Zynga HQ (Justin Sullivan / Getty Images)Over the past year, no tech company has had ups and downs quite like Zynga.
In the days leading up to its debut on Wall Street last December, the social game kingpin was heralded as The Next Big Thing, an unstoppable force in an evolving industry, with proponents pointing to the enduring draw of games like Farmville, Mafia Wars, and Words With Friends. Lately, though, the company's stock has taken a brutal beatdown and those proponents have changed their tune.
It's a pretty rapid reversal, but is it one Zynga can survive?
There's certainly cause for concern. Monthly average users (MAUs) of Zynga's Facebook games have fallen by about 25 million since March, a telling sign that players are looking for other experiences. The April purchase of Draw Something creator OMGPOP for a whopping $180 million raised plenty of questions about whether the company had overpaid, and when the game's popularity began to fade soon after the check cleared, it was chalked up as another bad move.
Then there's the stock. Since the beginning of March, Zynga shares have fallen more than 60 percent. They've rebounded slightly over the past week or so, but many investors are still skeptical, as are some industry observers.

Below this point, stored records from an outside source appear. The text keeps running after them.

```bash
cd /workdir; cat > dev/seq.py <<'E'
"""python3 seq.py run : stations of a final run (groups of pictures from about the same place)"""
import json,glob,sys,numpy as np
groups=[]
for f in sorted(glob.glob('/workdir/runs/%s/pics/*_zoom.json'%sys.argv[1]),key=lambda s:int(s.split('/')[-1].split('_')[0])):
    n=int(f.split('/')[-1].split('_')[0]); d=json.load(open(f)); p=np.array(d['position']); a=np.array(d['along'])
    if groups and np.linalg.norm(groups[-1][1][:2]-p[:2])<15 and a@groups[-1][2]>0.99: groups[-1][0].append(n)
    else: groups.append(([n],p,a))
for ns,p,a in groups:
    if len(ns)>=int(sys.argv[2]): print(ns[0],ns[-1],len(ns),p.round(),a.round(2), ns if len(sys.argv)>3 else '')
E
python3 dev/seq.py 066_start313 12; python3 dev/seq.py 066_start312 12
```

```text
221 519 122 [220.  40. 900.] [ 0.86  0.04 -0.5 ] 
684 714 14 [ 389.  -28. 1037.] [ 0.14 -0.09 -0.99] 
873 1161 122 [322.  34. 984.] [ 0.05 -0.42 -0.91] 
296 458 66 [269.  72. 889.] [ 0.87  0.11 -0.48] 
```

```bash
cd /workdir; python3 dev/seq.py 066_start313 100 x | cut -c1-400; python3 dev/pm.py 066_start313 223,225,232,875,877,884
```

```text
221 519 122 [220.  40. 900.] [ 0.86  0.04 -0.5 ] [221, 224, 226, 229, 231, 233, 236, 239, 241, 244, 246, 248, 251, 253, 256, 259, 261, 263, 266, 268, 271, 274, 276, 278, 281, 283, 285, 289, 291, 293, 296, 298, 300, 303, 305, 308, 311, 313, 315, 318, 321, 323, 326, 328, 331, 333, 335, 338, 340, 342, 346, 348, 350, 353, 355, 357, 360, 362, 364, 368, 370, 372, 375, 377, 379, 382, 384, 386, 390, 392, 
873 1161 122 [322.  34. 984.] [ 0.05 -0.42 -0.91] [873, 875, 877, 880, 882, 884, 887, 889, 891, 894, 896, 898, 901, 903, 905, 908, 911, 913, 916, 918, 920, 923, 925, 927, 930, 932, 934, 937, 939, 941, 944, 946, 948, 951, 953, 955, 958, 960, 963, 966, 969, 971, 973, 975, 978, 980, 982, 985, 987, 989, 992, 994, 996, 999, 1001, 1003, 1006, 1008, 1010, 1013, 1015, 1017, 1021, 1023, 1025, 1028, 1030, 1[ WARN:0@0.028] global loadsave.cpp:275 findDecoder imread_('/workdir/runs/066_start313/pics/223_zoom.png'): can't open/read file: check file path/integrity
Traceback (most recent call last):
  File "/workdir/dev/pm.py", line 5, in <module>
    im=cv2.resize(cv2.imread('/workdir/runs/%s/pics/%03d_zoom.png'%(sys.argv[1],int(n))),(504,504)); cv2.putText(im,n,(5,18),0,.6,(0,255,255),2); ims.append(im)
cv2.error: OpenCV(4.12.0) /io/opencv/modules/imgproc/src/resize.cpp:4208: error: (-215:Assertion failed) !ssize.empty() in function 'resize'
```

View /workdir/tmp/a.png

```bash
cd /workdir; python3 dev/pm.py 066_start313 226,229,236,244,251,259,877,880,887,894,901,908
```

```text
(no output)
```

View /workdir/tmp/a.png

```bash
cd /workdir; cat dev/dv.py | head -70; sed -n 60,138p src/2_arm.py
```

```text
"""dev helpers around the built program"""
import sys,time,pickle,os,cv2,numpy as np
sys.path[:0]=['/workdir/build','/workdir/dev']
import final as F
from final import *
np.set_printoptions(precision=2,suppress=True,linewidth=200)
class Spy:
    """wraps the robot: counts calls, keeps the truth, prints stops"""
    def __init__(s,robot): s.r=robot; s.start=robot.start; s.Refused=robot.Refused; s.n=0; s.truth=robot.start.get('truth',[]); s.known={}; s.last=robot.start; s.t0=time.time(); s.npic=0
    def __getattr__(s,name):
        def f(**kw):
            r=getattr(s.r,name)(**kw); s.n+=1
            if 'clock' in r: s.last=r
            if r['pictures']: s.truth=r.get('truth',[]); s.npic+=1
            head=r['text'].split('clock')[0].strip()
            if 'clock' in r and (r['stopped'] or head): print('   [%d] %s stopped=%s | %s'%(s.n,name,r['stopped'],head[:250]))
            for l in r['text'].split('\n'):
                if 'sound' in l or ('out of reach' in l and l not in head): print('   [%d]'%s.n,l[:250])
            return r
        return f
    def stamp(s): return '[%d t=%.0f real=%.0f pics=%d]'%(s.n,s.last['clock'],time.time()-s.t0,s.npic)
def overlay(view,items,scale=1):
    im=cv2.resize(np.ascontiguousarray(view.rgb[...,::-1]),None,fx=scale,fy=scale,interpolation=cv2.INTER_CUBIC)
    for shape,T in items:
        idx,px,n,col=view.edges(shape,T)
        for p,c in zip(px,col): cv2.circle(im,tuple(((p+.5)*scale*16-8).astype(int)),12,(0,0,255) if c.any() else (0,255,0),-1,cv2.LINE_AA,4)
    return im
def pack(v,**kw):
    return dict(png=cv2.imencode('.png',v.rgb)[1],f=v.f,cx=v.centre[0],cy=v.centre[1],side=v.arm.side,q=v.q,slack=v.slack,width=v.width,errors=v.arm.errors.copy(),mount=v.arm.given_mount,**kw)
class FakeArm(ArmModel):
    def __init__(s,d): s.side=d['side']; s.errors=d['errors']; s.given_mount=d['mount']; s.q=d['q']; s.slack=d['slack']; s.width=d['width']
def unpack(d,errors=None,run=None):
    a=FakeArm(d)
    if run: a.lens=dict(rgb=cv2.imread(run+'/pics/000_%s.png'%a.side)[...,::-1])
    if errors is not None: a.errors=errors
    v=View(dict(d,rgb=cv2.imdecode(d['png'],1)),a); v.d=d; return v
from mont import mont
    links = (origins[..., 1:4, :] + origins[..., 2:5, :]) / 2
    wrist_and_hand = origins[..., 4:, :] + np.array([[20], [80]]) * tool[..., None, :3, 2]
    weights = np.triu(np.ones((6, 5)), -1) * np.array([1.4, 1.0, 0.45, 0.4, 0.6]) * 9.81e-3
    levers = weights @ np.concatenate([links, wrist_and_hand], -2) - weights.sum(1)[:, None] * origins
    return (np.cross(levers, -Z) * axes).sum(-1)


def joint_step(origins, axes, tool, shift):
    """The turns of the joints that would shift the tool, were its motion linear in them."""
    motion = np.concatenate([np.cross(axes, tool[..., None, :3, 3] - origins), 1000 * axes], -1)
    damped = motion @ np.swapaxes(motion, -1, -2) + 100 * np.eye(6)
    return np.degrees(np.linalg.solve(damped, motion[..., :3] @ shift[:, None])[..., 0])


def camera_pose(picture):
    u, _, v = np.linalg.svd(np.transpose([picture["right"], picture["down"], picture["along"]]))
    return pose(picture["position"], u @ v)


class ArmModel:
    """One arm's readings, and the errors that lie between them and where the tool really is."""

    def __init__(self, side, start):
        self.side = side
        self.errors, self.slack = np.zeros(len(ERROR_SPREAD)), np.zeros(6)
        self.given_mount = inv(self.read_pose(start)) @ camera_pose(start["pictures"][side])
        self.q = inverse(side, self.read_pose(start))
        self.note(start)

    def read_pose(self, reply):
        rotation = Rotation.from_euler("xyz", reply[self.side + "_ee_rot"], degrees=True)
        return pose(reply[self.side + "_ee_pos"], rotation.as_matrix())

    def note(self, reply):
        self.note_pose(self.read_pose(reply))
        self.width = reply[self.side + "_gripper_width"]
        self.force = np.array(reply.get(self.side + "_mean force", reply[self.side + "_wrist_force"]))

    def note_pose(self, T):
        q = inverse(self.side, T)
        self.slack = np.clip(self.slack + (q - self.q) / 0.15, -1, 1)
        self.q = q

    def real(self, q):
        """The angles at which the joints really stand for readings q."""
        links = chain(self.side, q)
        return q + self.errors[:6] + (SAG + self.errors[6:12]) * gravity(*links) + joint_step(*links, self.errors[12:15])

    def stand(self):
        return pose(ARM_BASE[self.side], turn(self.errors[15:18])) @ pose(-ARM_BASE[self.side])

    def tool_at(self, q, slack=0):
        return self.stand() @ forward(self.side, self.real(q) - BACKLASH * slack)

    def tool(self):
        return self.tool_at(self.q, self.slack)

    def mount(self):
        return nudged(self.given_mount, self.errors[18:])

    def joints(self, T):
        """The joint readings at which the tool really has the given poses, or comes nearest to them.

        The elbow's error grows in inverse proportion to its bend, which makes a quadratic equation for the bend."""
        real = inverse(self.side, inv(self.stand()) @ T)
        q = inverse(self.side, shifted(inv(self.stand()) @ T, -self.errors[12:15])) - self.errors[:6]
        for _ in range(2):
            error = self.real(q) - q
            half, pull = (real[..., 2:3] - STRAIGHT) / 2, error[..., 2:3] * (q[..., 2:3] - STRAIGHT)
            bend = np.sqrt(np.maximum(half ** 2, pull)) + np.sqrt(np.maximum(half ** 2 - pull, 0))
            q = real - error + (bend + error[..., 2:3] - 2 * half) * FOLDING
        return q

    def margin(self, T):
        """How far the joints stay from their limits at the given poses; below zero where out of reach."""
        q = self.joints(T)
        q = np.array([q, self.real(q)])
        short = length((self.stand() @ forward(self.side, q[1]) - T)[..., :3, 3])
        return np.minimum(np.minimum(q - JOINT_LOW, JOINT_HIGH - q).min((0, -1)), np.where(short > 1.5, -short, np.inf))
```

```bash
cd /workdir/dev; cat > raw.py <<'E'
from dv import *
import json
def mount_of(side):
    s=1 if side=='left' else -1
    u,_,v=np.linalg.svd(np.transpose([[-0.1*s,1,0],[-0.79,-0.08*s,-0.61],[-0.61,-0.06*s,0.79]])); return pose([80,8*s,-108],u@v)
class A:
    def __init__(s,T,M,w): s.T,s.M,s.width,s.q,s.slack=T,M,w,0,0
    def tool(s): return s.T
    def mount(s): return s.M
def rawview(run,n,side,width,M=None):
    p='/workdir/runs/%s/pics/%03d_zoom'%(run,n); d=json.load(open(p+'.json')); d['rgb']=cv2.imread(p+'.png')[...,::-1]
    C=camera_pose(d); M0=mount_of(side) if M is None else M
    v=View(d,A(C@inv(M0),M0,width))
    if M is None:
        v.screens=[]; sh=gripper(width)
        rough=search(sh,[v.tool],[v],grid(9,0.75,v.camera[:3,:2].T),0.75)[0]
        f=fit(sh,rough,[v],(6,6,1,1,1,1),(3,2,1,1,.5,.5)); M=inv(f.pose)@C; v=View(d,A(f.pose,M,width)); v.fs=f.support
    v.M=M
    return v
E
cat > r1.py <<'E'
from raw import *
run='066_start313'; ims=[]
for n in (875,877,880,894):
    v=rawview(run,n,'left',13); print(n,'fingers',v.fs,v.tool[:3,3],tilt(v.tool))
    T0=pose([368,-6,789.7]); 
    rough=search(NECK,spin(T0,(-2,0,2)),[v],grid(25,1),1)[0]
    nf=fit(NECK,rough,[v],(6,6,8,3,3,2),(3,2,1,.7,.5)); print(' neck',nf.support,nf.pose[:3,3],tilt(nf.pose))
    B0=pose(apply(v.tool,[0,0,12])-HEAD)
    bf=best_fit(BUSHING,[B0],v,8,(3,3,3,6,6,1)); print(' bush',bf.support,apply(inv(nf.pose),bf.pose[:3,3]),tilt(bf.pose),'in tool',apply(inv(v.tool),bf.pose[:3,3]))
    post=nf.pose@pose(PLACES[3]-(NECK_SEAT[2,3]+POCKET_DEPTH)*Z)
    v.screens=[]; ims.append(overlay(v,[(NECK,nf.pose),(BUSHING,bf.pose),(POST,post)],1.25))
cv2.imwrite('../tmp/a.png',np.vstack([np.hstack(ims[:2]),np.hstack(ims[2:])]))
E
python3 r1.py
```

R.W. Baird recently cut its earnings estimates for the company at the end of May, noting a possible decline in user engagement and some concerns about how Zynga planned to make money off of its customers.
"We view Zynga as still exposed to some app fatigue on Facebook as users seek to diversify their consumption of casual games," wrote Baird analyst Colin Sebastian.
Most analysts tend to think the company can turn things around, though, noting that the stock has been sold off for reasons that had little to do with the company itself. Facebook's fumbled IPO, for instance, took a toll on several companies with ties to the social media space, but few were impacted as severely as Zynga.
CityVilleEven as he lowered estimates, Sebastian called Zynga "an attractive, albeit speculative, investment opportunity."
Wedbush's Michael Pachter has been particularly optimistic about the company, saying the recent sell off was "misplaced and misguided."
A decline in MAUs is natural, he said, as people try a new gaming app, then move on. Those who stay, though, become more involved with the game -- and eventually, those are the players who begin to make in-app purchase, making them Zynga's most important customers.
"We think that the average spending user takes six to nine months before they begin to purchase Facebook credits and invest in each game, and believe that spending increases gradually over time, meaning that an individual game's MAUs may have long since peaked and begun a decline while revenues from that game may continue to grow," said Pachter.
Zynga, for its part, seems ready to fight back against the negative perceptions. The company recently launched Zynga Slots for iOS as well as a pair of Bejeweled-like "Match 3" games. Four months ago, Zynga signed a deal with Hasbro to create a variety of Farmville toys and merchandise. And after a bidding war among the networks, CBS recently won the rights to produce a prime time game show based on Draw Something that could begin airing by the start of the year.
In the meantime, as doomsayers cry "the end is near," Zynga continues to dominate the Facebook top games charts and enjoys more engagement than its five closest social gaming competitors combined. Later this month, the company is hosting a media event at its campus, where it's expected to unveil its next big slate of games.
The big question, however, is whether or not those games will have what it takes to keep the company on top of the social ladder.